Comme de bien entendu, comme dirait ma grand-mère, cet album est à l’image de sa carrière et de ses influences : original. C’est une histoire, de robots découvrant la Terre et se rendant compte de leur condition ingrate de machine. Dès lors ils souhaitent être plus humains pour pouvoir ressentir les sentiments humains, et notamment, évidemment, l’amour. Moi qui aime que les albums aient un début et une fin, je suis ravie. Même si le thème de l’histoire n’est pas franchement original, son traitement l’est. Vous vous en doutez, la production de l’album est parfaite, la voix de Joanna Swan est mise en valeur idéalement. Elle est claire et délicate comme la rosée du matin (ne me demandez pas d’où vient cette métaphore, il est tard).

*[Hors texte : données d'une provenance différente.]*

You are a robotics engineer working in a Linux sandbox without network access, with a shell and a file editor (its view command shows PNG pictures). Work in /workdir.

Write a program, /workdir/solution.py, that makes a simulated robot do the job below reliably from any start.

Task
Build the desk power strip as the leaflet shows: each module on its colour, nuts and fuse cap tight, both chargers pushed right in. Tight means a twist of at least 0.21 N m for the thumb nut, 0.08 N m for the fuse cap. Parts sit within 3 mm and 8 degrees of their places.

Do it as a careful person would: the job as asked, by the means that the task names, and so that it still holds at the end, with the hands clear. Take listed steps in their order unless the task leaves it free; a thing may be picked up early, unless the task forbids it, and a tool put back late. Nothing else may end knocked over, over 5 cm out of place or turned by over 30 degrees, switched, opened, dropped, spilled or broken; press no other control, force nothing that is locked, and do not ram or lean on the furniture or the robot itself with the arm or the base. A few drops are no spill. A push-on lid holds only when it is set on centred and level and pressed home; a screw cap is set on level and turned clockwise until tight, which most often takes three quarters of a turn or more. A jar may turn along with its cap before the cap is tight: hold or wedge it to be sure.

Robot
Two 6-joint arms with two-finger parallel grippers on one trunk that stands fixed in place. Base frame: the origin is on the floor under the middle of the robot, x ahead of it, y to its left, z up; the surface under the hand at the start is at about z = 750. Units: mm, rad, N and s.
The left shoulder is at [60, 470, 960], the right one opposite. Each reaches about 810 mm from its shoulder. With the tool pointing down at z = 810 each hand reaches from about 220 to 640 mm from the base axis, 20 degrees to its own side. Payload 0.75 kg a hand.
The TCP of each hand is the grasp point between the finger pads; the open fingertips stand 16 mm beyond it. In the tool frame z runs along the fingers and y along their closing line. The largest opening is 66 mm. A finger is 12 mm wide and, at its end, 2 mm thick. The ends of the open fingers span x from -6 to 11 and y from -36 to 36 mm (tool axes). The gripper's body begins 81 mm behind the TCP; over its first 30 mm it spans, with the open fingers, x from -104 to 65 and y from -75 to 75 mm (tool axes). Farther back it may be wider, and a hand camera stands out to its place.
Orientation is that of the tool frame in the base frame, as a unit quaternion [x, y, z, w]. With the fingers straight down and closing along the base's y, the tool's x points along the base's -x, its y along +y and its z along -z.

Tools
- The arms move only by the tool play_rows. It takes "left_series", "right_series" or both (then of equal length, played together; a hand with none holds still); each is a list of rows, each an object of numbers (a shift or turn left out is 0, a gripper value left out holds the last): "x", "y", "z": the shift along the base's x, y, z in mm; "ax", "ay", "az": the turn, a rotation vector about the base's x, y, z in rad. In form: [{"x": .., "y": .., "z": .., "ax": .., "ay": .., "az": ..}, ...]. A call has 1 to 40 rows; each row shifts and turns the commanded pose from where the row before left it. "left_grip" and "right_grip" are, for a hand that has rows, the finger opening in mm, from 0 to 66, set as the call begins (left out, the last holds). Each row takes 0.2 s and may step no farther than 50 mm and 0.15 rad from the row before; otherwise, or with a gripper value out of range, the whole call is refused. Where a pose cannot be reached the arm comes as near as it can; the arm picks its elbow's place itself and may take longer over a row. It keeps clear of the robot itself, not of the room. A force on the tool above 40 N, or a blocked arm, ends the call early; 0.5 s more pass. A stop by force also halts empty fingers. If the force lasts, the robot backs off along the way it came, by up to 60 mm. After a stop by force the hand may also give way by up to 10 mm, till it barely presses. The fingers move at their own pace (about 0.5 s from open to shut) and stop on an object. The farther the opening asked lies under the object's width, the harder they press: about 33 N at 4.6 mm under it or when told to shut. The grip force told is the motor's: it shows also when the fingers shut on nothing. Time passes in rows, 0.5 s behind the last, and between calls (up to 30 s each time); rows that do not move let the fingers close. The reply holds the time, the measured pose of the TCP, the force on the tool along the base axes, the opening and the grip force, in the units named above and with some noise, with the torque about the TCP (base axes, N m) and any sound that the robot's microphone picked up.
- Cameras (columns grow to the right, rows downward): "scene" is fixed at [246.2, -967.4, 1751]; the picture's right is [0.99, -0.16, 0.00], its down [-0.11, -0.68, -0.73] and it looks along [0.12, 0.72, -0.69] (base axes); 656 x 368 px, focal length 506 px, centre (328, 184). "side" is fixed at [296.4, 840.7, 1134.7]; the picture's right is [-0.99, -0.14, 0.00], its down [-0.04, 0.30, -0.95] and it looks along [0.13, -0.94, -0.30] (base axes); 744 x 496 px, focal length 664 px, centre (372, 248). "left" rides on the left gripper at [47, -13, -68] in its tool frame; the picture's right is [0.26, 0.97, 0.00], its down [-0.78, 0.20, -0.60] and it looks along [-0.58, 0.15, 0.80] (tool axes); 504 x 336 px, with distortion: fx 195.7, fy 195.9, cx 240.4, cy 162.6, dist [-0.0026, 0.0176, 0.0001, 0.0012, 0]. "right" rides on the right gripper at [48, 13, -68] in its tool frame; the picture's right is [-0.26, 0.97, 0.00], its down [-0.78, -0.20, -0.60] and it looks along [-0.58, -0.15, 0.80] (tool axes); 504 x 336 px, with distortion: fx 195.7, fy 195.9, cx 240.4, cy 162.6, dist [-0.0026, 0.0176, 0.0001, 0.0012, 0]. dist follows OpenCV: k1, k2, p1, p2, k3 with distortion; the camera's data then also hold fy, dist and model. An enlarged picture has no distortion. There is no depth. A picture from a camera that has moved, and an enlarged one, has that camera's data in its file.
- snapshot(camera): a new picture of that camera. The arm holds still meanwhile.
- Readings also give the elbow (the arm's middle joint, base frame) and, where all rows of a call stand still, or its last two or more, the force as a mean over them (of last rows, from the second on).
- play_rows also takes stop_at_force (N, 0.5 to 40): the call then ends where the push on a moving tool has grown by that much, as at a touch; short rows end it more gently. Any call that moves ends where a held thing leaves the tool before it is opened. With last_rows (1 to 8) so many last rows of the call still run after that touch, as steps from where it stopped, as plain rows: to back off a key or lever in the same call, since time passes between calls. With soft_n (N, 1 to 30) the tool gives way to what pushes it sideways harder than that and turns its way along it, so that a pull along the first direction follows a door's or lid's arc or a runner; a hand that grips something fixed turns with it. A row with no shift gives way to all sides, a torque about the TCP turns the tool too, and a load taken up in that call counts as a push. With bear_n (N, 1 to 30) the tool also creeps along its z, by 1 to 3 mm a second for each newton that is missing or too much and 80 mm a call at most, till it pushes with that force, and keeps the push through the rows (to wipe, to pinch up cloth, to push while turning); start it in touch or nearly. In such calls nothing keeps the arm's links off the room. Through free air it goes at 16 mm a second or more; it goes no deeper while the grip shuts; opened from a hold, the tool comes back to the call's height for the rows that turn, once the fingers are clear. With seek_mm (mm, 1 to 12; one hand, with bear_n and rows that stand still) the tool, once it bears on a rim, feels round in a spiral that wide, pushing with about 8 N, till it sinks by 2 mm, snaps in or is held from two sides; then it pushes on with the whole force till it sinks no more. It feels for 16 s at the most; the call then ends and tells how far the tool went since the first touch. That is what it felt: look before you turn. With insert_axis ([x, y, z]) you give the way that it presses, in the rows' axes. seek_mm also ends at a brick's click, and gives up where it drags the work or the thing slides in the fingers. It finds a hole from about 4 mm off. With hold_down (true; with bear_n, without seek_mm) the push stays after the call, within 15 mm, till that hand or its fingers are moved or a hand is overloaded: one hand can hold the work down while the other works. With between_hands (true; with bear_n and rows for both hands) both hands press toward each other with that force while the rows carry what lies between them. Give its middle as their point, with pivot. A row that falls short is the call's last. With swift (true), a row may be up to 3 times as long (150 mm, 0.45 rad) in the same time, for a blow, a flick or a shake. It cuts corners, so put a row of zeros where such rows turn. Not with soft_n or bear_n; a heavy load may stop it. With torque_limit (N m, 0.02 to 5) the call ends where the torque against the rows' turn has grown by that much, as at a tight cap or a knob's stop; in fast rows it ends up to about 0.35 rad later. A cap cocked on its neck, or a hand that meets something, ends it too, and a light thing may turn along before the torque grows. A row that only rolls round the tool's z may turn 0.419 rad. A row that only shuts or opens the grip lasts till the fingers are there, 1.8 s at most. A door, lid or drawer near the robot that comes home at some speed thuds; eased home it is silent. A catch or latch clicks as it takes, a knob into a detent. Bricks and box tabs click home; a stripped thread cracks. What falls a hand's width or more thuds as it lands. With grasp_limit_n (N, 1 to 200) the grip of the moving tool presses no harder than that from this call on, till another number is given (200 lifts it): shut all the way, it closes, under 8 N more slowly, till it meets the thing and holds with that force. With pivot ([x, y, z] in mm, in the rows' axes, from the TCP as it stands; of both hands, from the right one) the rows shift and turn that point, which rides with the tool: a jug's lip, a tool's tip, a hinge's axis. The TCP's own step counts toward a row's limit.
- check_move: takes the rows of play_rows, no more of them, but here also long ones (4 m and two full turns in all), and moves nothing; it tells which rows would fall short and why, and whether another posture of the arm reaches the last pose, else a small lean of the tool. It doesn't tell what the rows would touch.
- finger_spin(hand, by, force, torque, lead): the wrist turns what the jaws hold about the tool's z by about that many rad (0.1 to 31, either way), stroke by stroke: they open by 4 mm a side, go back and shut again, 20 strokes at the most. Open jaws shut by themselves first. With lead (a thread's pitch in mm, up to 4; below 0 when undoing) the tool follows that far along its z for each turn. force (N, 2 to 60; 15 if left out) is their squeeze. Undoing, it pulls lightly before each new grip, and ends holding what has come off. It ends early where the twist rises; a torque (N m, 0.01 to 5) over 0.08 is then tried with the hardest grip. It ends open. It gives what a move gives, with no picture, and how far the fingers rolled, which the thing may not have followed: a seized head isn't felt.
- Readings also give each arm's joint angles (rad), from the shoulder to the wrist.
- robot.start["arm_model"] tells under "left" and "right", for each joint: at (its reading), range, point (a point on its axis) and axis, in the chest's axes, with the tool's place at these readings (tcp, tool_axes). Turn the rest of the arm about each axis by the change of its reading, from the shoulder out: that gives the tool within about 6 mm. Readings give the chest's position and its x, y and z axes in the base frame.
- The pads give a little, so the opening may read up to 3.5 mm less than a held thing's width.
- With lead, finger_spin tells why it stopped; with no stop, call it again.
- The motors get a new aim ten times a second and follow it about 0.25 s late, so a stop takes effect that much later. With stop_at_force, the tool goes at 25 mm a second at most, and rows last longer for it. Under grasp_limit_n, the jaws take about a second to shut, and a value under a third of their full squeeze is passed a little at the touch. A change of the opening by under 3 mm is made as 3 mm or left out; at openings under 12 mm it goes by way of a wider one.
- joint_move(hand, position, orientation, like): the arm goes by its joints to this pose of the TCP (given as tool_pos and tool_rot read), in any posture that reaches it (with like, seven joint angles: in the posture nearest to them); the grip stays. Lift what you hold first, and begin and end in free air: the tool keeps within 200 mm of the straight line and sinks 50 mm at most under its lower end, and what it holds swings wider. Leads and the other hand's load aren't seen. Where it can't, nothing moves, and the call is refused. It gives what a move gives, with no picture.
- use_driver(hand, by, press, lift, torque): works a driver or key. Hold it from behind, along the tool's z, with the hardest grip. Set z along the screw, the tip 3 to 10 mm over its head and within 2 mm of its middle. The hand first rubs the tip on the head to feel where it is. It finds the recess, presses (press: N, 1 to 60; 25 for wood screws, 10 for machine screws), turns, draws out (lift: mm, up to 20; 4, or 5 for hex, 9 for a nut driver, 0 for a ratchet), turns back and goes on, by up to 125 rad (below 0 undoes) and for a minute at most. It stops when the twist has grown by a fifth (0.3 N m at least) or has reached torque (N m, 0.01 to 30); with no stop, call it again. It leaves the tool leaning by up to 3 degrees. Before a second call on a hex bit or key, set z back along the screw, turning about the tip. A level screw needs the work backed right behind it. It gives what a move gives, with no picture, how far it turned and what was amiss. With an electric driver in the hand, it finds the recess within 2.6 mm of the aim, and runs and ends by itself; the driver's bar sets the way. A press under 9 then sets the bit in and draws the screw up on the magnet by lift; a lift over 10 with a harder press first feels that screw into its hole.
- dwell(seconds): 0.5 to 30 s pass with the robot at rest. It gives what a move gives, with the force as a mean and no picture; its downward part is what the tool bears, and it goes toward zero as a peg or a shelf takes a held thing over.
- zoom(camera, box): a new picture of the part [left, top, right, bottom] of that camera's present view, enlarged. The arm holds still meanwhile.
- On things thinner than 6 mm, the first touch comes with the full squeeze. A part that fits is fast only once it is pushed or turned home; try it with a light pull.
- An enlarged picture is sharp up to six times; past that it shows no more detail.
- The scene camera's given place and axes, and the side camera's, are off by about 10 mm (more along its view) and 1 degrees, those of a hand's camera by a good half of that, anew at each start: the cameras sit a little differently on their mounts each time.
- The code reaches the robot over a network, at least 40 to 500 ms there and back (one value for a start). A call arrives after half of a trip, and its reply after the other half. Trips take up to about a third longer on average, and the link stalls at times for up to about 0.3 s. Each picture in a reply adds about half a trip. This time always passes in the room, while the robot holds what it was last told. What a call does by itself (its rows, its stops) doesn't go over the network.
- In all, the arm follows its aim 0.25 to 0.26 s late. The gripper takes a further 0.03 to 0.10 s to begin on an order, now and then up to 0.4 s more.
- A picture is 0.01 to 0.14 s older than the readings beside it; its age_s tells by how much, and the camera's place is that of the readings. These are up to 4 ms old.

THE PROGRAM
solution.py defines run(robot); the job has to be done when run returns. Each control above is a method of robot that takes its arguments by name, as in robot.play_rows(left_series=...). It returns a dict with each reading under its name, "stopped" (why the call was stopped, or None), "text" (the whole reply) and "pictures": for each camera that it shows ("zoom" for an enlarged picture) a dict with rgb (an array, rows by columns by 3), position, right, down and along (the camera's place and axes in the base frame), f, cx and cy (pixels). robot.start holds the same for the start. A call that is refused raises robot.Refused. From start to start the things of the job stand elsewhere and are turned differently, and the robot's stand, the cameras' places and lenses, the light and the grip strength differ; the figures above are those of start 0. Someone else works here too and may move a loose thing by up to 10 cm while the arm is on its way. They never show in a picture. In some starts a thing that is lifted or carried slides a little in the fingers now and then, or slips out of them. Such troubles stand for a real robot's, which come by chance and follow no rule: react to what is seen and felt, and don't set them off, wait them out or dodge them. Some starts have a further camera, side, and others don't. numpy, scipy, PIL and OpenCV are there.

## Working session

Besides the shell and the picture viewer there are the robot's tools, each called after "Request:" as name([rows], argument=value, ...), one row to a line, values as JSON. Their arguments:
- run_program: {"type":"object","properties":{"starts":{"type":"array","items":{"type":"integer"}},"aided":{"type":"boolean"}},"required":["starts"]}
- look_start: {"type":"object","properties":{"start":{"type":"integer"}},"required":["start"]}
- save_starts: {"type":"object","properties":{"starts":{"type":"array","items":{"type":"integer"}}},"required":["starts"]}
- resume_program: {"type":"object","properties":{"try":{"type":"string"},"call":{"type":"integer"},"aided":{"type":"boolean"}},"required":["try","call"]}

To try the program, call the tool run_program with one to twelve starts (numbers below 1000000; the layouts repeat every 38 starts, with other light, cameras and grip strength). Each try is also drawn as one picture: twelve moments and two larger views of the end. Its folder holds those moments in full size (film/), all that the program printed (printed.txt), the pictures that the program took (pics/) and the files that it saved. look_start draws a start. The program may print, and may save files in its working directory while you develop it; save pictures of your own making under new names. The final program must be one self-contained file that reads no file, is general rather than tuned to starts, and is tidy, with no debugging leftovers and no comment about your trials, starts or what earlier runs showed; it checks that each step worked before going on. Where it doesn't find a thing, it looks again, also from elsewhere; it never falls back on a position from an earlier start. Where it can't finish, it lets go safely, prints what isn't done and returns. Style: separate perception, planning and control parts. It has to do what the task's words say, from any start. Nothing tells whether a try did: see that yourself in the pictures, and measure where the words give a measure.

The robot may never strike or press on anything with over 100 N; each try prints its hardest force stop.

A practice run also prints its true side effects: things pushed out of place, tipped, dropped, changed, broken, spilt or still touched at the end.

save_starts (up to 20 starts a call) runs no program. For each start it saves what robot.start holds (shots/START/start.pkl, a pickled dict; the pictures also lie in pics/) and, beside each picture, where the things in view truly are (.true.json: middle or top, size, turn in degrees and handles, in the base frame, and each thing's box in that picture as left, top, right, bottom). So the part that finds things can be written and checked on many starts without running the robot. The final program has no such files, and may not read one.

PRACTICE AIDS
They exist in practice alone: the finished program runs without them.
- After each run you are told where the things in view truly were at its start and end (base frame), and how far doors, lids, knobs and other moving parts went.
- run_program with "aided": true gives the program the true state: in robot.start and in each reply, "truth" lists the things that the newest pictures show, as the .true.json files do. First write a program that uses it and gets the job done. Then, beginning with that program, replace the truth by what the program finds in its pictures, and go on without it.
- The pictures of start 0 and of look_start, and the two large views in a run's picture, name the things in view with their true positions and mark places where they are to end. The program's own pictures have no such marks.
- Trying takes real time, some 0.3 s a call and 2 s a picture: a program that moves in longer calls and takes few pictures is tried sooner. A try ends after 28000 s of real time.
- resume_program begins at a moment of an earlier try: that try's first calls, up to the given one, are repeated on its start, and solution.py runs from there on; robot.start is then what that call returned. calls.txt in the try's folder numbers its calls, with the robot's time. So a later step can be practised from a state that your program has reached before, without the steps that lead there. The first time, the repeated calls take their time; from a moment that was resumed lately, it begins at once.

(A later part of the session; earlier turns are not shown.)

Musicalement, Alien Robots Orchestra se rapproche de opéra-rock, tendance space, avec un orchestre omni-présent, mais qui trouve sa place au milieu d’influences musicales qui varient de pistes en pistes. Le tout est très agréable à écouter, on suit l’histoire – si vous comprenez l’anglais – avec plaisir, tant ce genre de concept-album est rare. Je trouve cependant que certains moments mériteraient d’avoir un peu plus d’envergure, le tout manque parfois de relief, miné par 2 ou 3 pistes qui semblent « de trop », à savoir, pour être clair, qu’on se croirait un peu trop au beau milieu d’une comédie musicale, ce qui n’est pas, mais alors vraiment pas plaisant du tout. Peut-être que la volonté de faire un album plus accessible au grand public que les précédents a poussé François-Elie Roulin à simplifier un peu trop sa musique ; dommage. Mais ces petits désagréments ne doivent cependant pas occulté les très bons moments que possèdent cet album, le mélange des influences qui vont du classic rock à l’électro, passant par le funk, le post-rock ou celle d’un Brian Eno, inévitable.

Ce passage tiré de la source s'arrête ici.